Furthermore, if someone is discriminated against by a provision in an individual contract or in a CBA in a manner that is prohibited under the Discrimination Act, the provision shall be modified or declared invalid if the discriminated person requests it.

Digital court hearings have become more frequent. However, no new legislation has been implemented that specifically regulates digital court proceedings. It is common for a party to a court hearing or a witness to participate digitally. Pursuant to the Swedish Code of Judicial Procedure, the court may decide that a participant in a hearing should be present via video if it is appropriate and there are specific reasons for doing so. Digital participation in court hearings is in general in compliance with the right to a fair trial in Article 6 of the European Convention on Human Rights, which is incorporated into Swedish law. Digital trade union consultations have become more common as well. There is no regulation on the possibility of digital trade union consultations; instead, it is up to the parties involved to decide how a consultation should proceed.

The Labour Court is the first and only instance for employment disputes concerning a CBA or in accordance with the Co-Determination Act, or if a CBA applies between the parties. Other employment disputes are resolved in the district courts, with the Labour Court as the first and final instance of appeal.

Negotiations and consultations between employers and organisations can be held at both a local and a central level.

Regarding judicial disputes, since a trade union organisation has the right to bring an action before the court – regarding a dispute of CBA, for example – this constitutes a form of class action. According to the Class Action Act, an organisational class action can be commenced by a non-profit association that, according to its statutes, will protect the interest of its employees. Class action claims are uncommon in Sweden.

Further, the right to resort to industrial action is a constitutional right laid down in the Instrument of Government, which applies only to trade unions, employers or employers’ organisations. Restrictions of this right are set forth in the Co-Determination Act, which stipulates that an employer and an employee that are bound by a CBA may not initiate or participate in industrial action if an organisation is party to that agreement and has not duly sanctioned the action.

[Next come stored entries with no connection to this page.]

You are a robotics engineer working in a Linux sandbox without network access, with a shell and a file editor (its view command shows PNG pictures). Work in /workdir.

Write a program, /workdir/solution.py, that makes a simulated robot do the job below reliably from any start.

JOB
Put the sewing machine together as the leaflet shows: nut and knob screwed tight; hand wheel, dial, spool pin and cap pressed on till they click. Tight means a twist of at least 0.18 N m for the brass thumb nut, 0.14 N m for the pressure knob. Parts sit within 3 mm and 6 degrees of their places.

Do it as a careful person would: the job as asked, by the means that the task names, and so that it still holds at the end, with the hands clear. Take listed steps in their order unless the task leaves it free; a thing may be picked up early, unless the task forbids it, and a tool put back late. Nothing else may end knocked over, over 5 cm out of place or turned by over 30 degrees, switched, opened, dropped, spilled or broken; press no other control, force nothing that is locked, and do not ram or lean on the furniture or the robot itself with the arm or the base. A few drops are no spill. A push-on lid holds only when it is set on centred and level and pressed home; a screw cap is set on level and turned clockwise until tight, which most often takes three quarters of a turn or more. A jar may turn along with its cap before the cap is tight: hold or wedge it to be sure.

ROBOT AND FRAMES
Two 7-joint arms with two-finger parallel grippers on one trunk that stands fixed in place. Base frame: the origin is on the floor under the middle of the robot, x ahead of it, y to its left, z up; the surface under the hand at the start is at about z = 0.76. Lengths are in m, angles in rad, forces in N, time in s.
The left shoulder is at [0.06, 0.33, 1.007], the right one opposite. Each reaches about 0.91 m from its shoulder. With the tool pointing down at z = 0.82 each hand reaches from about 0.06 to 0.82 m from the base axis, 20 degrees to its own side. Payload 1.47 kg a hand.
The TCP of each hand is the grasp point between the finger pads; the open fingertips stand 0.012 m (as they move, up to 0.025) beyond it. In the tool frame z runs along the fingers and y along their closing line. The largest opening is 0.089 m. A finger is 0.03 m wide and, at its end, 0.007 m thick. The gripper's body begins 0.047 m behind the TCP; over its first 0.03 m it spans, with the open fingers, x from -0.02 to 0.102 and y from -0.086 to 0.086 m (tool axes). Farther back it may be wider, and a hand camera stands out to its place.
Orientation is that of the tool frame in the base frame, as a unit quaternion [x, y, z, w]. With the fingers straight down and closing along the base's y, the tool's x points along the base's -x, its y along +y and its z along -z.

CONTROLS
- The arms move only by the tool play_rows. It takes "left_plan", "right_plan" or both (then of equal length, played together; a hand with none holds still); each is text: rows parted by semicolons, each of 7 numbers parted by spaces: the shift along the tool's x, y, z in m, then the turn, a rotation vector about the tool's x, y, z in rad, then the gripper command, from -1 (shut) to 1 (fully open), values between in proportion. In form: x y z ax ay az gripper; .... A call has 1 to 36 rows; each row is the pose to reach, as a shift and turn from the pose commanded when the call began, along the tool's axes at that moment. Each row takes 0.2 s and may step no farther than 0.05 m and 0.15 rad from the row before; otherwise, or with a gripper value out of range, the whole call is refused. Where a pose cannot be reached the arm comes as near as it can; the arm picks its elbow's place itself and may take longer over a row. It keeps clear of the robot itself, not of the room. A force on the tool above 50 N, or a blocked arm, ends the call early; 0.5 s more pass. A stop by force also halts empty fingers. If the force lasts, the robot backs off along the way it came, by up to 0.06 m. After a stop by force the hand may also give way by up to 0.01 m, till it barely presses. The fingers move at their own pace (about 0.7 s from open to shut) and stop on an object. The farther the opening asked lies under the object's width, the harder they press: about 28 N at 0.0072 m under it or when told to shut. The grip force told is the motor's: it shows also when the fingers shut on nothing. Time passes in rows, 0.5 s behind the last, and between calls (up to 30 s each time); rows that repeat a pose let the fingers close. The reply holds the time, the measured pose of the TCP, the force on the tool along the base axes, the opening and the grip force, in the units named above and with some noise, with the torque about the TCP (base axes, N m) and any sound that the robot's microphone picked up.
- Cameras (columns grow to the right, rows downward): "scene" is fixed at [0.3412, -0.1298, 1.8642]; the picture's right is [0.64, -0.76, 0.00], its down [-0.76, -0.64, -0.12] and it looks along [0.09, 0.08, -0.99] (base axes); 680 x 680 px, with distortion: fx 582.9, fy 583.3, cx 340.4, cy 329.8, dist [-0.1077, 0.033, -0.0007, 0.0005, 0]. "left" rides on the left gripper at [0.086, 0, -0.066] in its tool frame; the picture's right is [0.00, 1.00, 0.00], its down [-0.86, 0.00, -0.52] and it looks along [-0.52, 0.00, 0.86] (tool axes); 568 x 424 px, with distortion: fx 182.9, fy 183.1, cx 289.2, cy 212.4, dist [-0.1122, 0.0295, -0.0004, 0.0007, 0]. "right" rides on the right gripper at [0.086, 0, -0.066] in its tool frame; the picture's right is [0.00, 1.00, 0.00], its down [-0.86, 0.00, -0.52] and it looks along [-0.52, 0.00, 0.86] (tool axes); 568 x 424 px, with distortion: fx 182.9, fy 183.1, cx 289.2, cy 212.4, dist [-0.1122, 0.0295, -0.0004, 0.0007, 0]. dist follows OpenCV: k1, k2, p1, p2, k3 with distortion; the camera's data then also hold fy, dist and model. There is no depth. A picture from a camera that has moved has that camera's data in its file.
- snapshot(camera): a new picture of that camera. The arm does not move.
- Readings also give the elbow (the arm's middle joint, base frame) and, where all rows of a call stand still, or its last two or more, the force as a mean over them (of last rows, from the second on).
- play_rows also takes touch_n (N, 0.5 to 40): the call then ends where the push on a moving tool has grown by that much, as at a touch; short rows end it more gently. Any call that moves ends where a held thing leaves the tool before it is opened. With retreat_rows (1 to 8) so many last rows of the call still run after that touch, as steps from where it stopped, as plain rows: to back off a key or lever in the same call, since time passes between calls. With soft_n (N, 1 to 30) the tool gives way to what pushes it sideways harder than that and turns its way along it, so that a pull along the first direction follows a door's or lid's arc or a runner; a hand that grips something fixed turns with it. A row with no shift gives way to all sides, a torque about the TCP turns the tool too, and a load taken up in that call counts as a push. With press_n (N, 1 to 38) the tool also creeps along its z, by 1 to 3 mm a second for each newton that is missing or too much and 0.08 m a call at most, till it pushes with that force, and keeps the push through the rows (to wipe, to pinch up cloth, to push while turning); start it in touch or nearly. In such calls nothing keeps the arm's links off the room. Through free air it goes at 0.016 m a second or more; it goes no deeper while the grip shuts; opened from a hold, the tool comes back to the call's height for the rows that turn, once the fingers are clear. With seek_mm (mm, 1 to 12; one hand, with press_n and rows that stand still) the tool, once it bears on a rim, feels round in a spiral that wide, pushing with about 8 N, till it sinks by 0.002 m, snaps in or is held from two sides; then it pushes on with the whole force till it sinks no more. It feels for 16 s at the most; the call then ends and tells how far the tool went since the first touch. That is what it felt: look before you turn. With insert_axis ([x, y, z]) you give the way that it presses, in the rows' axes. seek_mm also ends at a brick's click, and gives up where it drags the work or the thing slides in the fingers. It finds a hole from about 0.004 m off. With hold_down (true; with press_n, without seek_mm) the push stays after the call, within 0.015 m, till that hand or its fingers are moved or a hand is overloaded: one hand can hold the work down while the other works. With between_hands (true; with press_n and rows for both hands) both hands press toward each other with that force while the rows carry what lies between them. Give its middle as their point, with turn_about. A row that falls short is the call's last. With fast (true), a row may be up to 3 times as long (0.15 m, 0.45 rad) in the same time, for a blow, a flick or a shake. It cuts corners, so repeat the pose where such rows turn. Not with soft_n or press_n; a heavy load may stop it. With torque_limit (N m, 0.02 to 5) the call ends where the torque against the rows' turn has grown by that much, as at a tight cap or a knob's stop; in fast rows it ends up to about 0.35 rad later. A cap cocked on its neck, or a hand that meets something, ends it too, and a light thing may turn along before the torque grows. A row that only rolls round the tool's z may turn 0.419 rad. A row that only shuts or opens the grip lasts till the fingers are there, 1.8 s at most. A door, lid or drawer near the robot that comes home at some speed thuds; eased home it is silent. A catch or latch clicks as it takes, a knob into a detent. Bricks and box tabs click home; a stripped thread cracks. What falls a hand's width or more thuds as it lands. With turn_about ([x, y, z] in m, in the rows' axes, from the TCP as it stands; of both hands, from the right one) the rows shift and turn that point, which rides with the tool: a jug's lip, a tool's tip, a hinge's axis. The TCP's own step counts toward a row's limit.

Normally, the employee is represented by a union representative in court if they are a trade union member. Hence, the employee bears no costs for his or her representation in court, as the costs are borne by the trade union. Employers are also sometimes represented by their employers’ organisation, but more often they are represented by an in-house legal representative or by a law firm.

The employer and the employee may agree in an employment agreement that any future disputes shall be settled by arbitration. Such a clause may be deemed unreasonably burdensome for the employee and set aside by the courts, particularly if the employee does not occupy a managerial or comparable position.

Dispute resolution regulations may also be specified in CBAs.

For employment disputes, the main principle regarding liability for litigation costs is found in the Swedish Code of Judicial Procedure, namely that the losing party shall be ordered to bear the prevailing party’s litigation costs. However, according to the Labour Disputes Act, each party may be ordered to bear its own litigation costs if the losing party had reasonable grounds to bring the action. However, this rule is normally only applied in collective bargaining disputes.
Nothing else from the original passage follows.